As I continue to document my journey as a full-time writer, I’ve began using The Writer’s Devotional by Amy Peters. The reading for the second day had to do with motivation. The chapter started with the quote
“The indispensable first step to getting the things you want out of life is this: decide what you want.” – Ben Stein
It’s simple but brilliant. What do you want to accomplish as a writer? Do you want be become a best selling author? Do you want to use your author’s platform to try and make the world a better place? Do you just want to finish your novel for yourself? These goals are as unique as fingerprints, but if you don’t make them specific for yourself, how can you every hope to accomplish them. If you want to sell more books than Stephen King, then you have to make a plan and roll with it. There is nothing wrong with dreaming, but sooner or later you have to take the appropriate steps to go from fantasy to reality. What is my unreachable goal?
I want to write Batman.
I wish it was something more altruistic, but I want to add to the Batman mythos like my favorites Neal Adams, Frank Miller, Paul Dini and Scott Synder. What is your unreachable goal? Who’s to say you can’t make it happen?

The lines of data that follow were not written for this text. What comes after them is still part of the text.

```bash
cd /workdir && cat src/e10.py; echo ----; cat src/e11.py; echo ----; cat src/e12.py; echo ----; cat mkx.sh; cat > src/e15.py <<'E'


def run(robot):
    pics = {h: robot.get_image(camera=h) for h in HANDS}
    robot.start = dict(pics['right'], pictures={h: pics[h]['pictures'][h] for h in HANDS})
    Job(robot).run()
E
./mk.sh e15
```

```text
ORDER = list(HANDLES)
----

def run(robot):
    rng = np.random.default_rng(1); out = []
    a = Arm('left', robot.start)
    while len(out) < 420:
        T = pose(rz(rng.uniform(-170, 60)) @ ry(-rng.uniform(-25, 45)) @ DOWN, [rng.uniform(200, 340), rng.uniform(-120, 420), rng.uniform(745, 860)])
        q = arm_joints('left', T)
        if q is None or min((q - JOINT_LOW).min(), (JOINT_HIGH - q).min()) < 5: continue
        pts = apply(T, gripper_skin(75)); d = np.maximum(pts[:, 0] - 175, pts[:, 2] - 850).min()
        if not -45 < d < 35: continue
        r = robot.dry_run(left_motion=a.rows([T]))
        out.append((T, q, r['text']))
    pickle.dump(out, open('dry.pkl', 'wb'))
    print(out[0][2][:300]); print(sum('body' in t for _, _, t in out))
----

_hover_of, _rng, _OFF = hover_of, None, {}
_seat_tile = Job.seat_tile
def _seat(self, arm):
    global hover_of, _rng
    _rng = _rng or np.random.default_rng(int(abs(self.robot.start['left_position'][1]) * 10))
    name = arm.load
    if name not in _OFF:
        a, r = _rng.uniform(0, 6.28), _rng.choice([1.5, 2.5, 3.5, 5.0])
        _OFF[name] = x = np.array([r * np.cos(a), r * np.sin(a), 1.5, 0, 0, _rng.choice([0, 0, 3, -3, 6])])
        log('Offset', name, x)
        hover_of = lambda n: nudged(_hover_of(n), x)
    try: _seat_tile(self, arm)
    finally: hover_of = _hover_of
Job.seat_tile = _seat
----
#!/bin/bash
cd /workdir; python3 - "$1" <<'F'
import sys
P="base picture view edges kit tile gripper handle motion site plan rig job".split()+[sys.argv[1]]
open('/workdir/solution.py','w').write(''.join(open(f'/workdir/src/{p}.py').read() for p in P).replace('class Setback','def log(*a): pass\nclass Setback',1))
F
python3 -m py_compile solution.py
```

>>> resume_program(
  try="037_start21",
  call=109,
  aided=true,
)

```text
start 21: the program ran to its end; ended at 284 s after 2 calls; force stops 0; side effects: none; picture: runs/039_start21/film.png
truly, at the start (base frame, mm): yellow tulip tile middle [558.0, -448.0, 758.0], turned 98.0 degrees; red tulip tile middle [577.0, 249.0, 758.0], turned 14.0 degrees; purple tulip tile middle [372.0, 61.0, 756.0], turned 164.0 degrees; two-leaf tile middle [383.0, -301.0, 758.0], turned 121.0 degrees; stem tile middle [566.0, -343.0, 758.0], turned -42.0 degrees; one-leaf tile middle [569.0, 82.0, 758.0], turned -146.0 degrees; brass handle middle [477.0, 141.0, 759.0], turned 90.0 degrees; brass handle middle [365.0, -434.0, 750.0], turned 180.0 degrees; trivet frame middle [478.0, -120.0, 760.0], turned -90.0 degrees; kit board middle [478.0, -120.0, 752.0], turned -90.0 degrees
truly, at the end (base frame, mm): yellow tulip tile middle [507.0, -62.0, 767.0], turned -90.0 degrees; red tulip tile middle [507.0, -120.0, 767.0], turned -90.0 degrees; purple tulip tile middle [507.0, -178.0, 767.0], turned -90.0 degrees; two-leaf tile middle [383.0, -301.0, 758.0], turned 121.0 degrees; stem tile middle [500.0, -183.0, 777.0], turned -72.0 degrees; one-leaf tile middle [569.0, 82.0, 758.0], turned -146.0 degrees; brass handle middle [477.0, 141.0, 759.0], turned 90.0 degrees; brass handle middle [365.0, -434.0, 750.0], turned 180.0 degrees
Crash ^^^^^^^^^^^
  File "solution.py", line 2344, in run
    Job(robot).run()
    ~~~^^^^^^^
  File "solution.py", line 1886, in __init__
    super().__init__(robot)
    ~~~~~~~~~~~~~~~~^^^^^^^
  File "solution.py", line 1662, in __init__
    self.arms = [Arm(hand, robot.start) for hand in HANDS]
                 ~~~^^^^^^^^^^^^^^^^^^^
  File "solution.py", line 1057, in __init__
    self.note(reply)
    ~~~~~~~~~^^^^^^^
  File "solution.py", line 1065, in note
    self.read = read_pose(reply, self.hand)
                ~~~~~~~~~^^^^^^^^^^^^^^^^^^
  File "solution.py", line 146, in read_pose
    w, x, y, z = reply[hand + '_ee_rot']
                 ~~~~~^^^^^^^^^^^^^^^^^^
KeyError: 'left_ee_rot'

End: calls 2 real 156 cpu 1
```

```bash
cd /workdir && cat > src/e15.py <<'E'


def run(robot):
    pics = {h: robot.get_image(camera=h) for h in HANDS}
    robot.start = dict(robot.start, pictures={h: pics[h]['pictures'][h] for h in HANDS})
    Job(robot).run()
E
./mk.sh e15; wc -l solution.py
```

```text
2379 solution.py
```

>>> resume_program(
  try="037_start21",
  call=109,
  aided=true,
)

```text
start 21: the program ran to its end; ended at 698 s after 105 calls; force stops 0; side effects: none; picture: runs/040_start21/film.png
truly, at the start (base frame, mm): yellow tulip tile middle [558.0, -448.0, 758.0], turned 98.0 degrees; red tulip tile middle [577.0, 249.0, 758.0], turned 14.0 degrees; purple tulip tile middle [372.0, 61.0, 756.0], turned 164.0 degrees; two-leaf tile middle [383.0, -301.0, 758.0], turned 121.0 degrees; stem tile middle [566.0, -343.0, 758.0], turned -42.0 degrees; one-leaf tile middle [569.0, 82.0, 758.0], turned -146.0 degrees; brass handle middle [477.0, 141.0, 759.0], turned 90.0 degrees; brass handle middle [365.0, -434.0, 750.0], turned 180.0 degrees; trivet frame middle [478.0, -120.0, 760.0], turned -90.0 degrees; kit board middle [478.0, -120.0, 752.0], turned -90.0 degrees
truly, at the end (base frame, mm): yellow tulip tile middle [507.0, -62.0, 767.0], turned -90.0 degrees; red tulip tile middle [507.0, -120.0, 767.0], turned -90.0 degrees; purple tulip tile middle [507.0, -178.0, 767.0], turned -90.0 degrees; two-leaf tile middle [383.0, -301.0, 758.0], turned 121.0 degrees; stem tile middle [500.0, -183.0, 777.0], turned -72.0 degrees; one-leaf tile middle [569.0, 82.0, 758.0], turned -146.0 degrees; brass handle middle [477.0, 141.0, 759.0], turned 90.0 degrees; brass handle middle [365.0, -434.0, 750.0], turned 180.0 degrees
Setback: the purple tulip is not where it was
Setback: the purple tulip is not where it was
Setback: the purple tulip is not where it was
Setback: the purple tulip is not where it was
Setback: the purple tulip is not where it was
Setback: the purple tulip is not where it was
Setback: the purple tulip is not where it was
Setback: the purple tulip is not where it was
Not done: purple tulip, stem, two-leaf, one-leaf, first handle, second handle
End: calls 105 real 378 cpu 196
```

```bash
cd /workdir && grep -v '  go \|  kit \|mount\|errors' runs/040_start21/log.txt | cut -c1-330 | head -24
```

5. Read the Dark Knight Returns
Comic books are for kids, right? If this is how you feel, please go to your nearest bookstore and buy a copy of The Dark Knight Returns. In 1986, that book changed my life. Written and drawn by Frank Miller, The Dark Knight Returns takes place ten years after Batman has “retired”. In his absence, Gotham City has sunk deeper into the lawlessness that created the Dark Knight in the first place. When his city needs him most, he returns to reclaim Gotham. After facing off against his two greatest foes, the Joker and Two-Face, the Caped Crusader has to battle his former ally, Superman. This collection is a great place to start if you were a fan of the 1989 Batman or the more recent Christopher Nolan trilogy. The storyline and social commentary was so far ahead of it’s time that it still stand today. I’m my opinion, this is the greatest graphic novel of all-time and something that will continue to influence my writing until the end of time.